In Case T-78/89 DEP,
PPG Industries Glass SpA, formerly PPG Vernante Pennitalia SpA, a company incorporated under Italian law, having its registered office in Genoa (Italy), represented by Gianni Manca and Antonio J. Manca Graziadei, of the Rome Bar, and by Michel Waelbroeck and Alexandre Vandencasteele, of the Brussels Bar, with an address for service in Luxembourg at the Chambers of Ernest Arendt, 8-10 Rue Mathias Hardt,
applicant,
v
Commission of the European Communities, represented by Enrico Traversa and Julian Currall, of its Legal Service, acting as Agents, with an address for service in Luxembourg at the office of Nicola Annecchino, of its Legal Service, Wagner Centre, Kirchberg,
defendant,
APPLICATION for taxation of costs pursuant to the judgment of the Court of First Instance of 10 March 1992,
THE COURT OF FIRST INSTANCE
OF THE EUROPEAN COMMUNITIES (First Chamber),
composed of: H. Kirschner, President, C.W. Bellamy, R. Schintgen, R. García-Valdecasas and K. Lenaerts, Judges,
Registrar: H. Jung,
makes the following
Order
Procedure
1 By application lodged at the Registry of the Court of Justice on 23 March 1989, the applicant brought an action, registered under number 98/89, for the annulment of Commission Decision 89/93/EEC of 7 December 1988 relating to a proceeding under Articles 85 and 86 of the EEC Treaty (IV/31.906, flat glass) (OJ 1989 L 33, p. 44). Two other undertakings brought actions against the same decision. Those actions were registered in the Registry of the Court of Justice under serial numbers 75/89 and 97/89.
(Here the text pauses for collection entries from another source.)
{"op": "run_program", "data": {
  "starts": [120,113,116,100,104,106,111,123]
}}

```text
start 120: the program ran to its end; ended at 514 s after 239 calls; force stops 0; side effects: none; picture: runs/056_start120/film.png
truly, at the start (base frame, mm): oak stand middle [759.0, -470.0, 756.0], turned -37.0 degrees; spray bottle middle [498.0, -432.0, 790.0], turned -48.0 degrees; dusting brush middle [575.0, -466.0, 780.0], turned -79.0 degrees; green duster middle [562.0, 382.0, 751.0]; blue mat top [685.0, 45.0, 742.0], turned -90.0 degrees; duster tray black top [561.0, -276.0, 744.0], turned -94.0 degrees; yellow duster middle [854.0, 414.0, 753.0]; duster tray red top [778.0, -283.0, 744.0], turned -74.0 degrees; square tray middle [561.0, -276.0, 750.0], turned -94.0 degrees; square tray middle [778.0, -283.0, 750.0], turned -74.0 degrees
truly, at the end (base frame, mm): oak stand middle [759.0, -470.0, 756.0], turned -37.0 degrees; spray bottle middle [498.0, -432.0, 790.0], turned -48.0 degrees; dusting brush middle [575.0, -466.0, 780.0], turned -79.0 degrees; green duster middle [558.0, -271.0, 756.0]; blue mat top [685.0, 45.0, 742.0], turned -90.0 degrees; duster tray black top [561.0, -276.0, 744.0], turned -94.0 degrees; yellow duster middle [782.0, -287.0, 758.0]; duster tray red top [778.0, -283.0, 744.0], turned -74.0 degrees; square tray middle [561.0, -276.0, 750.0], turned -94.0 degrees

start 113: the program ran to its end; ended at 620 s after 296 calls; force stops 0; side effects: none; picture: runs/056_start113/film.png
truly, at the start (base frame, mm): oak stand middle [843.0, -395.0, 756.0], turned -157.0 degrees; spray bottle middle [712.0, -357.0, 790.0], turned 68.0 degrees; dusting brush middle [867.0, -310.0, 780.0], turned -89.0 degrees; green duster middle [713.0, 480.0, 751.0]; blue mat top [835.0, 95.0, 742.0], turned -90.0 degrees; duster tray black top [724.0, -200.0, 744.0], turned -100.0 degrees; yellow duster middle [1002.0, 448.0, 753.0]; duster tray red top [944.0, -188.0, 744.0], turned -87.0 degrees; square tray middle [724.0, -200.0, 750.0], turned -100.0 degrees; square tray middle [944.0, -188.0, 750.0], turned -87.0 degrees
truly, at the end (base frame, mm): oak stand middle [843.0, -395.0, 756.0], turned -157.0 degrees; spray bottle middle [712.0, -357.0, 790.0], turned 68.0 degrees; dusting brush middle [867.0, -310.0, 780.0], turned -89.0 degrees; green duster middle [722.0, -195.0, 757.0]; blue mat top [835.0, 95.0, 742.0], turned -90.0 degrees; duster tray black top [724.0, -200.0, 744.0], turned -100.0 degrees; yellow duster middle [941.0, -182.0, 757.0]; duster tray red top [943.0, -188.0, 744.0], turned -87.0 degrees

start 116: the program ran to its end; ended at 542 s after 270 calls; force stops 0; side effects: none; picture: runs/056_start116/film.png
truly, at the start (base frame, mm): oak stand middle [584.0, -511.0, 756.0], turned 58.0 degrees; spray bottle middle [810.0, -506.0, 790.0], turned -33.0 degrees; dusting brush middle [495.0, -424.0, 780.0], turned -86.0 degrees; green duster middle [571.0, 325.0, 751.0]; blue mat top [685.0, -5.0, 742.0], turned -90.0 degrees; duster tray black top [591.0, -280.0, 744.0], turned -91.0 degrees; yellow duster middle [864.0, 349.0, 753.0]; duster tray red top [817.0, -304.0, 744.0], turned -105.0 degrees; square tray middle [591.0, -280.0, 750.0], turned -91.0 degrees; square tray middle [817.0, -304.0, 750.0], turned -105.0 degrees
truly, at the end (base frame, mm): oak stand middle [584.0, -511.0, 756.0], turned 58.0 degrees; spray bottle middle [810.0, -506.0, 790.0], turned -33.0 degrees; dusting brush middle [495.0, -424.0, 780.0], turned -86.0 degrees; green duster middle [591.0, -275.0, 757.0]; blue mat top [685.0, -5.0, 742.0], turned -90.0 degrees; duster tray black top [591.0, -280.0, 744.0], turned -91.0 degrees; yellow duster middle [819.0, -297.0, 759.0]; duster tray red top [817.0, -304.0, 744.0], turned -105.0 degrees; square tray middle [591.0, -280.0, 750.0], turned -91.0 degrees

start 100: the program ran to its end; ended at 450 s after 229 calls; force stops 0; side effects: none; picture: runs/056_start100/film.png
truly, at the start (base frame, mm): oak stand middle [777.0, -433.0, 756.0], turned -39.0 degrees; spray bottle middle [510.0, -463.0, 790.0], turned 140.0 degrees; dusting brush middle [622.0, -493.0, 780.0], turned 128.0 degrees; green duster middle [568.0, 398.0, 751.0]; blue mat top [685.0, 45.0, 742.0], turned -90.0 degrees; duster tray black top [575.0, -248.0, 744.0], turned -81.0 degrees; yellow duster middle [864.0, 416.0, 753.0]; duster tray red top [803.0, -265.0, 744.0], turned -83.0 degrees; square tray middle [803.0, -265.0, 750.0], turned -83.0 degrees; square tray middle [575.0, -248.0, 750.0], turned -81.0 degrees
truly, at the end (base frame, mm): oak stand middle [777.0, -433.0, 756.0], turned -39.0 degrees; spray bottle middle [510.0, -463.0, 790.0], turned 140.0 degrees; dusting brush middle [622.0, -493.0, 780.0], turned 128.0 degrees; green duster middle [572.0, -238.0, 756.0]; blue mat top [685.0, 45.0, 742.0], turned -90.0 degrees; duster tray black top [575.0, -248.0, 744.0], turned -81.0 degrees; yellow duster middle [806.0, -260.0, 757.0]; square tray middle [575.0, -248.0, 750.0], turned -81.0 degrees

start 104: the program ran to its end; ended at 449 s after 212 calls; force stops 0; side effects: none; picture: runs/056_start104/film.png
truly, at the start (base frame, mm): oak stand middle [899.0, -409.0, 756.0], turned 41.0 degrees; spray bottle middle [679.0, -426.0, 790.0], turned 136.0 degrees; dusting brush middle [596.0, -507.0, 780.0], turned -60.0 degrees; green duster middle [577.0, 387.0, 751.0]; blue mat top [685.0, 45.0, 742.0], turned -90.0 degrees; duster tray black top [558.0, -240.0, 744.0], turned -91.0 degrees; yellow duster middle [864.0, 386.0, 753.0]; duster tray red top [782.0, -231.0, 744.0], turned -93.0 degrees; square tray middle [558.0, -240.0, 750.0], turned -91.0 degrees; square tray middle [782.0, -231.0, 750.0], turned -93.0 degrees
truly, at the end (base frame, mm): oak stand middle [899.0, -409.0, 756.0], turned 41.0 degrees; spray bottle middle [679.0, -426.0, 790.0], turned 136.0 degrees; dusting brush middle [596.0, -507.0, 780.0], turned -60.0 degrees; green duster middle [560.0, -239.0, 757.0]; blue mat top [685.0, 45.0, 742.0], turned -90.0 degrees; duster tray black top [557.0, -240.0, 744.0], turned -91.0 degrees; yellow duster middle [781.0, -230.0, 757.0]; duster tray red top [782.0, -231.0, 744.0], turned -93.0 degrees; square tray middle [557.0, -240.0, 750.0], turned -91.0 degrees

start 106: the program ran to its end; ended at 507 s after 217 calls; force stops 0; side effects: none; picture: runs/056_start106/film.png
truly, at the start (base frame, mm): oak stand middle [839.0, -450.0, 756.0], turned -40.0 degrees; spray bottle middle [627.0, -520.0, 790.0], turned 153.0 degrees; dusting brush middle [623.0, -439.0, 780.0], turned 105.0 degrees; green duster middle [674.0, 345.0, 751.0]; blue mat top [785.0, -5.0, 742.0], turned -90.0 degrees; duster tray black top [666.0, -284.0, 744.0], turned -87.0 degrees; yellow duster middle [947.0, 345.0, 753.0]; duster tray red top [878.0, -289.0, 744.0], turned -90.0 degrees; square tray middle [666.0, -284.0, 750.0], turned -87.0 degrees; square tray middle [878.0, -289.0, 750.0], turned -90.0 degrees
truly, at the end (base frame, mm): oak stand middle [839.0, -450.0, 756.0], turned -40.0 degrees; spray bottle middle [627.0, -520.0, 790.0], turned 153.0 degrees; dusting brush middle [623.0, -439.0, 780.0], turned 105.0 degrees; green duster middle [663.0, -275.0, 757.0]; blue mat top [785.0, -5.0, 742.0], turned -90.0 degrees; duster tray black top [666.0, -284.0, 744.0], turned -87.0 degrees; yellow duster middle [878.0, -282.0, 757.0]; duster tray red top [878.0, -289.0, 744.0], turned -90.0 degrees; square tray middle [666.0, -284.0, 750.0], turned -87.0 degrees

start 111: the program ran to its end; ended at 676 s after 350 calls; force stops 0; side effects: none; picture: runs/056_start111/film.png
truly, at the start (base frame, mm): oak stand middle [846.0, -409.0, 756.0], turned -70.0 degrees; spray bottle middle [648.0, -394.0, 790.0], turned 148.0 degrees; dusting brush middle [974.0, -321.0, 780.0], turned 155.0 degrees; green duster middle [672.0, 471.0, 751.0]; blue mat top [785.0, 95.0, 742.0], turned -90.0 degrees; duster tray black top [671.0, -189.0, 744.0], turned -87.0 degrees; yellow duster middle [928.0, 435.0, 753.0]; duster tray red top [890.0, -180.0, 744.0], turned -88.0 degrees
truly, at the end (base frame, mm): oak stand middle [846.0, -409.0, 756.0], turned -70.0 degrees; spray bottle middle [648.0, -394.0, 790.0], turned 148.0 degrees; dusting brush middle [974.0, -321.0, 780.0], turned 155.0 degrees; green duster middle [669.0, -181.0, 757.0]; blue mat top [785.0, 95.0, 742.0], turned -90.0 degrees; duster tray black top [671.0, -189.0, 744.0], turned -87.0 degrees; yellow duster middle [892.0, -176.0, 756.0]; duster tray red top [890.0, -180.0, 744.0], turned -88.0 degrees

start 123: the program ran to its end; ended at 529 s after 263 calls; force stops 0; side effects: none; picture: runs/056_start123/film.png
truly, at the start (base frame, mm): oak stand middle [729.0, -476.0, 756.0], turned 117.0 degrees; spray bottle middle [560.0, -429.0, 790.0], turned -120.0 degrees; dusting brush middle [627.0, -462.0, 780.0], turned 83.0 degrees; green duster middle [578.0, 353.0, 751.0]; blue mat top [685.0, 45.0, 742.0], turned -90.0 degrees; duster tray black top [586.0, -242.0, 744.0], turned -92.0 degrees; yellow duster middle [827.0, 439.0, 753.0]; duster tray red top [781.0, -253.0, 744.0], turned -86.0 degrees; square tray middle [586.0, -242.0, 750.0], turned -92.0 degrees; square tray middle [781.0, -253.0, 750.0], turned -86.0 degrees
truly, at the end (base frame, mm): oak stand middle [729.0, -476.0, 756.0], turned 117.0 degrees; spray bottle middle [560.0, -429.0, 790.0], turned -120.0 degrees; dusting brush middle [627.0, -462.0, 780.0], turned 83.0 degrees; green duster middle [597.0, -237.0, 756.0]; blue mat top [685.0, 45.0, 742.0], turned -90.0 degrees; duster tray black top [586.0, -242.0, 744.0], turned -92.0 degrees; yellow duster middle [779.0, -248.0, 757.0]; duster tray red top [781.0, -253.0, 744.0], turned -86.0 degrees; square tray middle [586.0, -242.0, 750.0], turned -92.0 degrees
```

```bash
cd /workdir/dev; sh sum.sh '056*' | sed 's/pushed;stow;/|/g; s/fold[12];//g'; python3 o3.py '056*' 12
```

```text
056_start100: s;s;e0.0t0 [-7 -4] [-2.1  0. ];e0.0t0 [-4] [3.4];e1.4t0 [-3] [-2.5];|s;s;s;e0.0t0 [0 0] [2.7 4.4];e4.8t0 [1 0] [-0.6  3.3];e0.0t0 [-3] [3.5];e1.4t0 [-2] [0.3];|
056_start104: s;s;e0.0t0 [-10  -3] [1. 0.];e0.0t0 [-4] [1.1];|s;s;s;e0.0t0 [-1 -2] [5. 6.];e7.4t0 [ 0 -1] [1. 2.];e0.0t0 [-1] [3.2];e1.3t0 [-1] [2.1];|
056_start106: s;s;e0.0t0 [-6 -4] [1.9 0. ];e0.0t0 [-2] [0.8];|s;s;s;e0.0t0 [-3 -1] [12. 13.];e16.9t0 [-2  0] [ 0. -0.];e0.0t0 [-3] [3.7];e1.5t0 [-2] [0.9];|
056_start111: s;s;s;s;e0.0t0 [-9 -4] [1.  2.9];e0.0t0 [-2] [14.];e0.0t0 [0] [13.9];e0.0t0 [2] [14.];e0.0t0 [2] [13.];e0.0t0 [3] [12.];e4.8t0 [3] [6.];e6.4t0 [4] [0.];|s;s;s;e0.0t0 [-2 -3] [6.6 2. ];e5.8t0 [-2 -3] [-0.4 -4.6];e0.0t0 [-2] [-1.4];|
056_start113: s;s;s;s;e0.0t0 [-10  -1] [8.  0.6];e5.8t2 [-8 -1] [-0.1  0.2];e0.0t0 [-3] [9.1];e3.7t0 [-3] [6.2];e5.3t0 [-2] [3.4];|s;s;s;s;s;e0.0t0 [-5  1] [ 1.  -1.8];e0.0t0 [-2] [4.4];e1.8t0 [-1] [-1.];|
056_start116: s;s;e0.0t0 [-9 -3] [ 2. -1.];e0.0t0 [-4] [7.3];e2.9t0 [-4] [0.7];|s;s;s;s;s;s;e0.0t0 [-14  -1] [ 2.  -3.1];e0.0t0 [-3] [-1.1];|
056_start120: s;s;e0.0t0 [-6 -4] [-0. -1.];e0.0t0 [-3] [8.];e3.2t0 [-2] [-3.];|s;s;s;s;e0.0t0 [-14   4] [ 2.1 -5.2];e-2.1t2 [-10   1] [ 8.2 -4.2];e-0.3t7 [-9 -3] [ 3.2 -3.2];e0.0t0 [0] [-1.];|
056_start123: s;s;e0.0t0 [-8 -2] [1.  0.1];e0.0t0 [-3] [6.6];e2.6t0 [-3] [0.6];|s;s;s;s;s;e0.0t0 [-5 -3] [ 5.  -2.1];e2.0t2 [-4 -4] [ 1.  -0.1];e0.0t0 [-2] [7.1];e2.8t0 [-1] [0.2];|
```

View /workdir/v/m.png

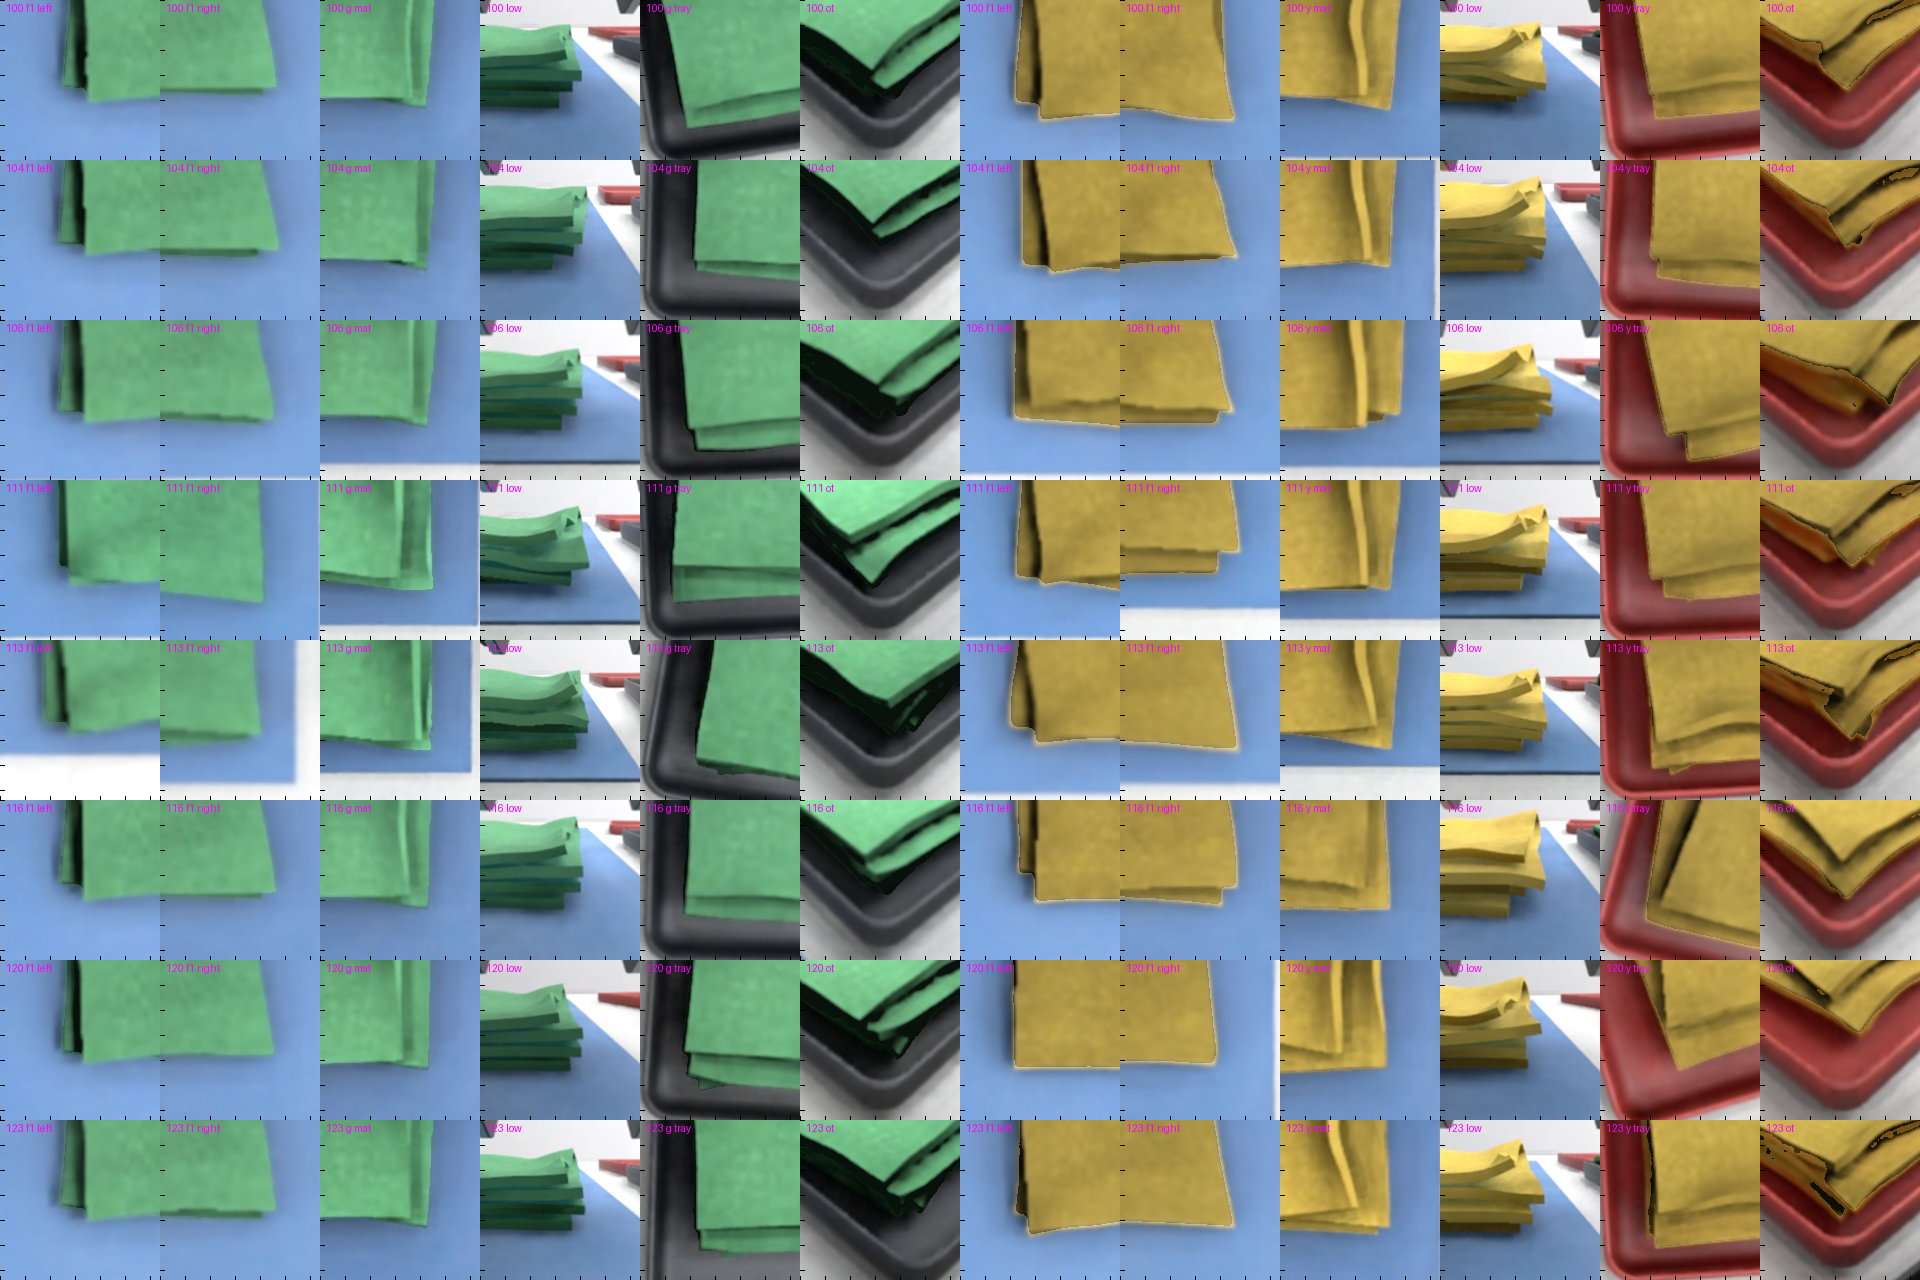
2 By application lodged at the Registry of the Court of Justice on 8 September 1989, the United Kingdom requested leave to intervene in this case in support of the Commission' s conclusions, to the extent that they relate to the application of Article 85 of the EEC Treaty, and in support of the applicant' s conclusions, to the extent that they relate to the application of Article 86 of the EEC Treaty.
3 By order of 4 October 1989, the Court of Justice granted the United Kingdom leave to intervene in the three case 75/89, 97/89 and 98/89. The Court of Justice did not impose any limit upon such intervention.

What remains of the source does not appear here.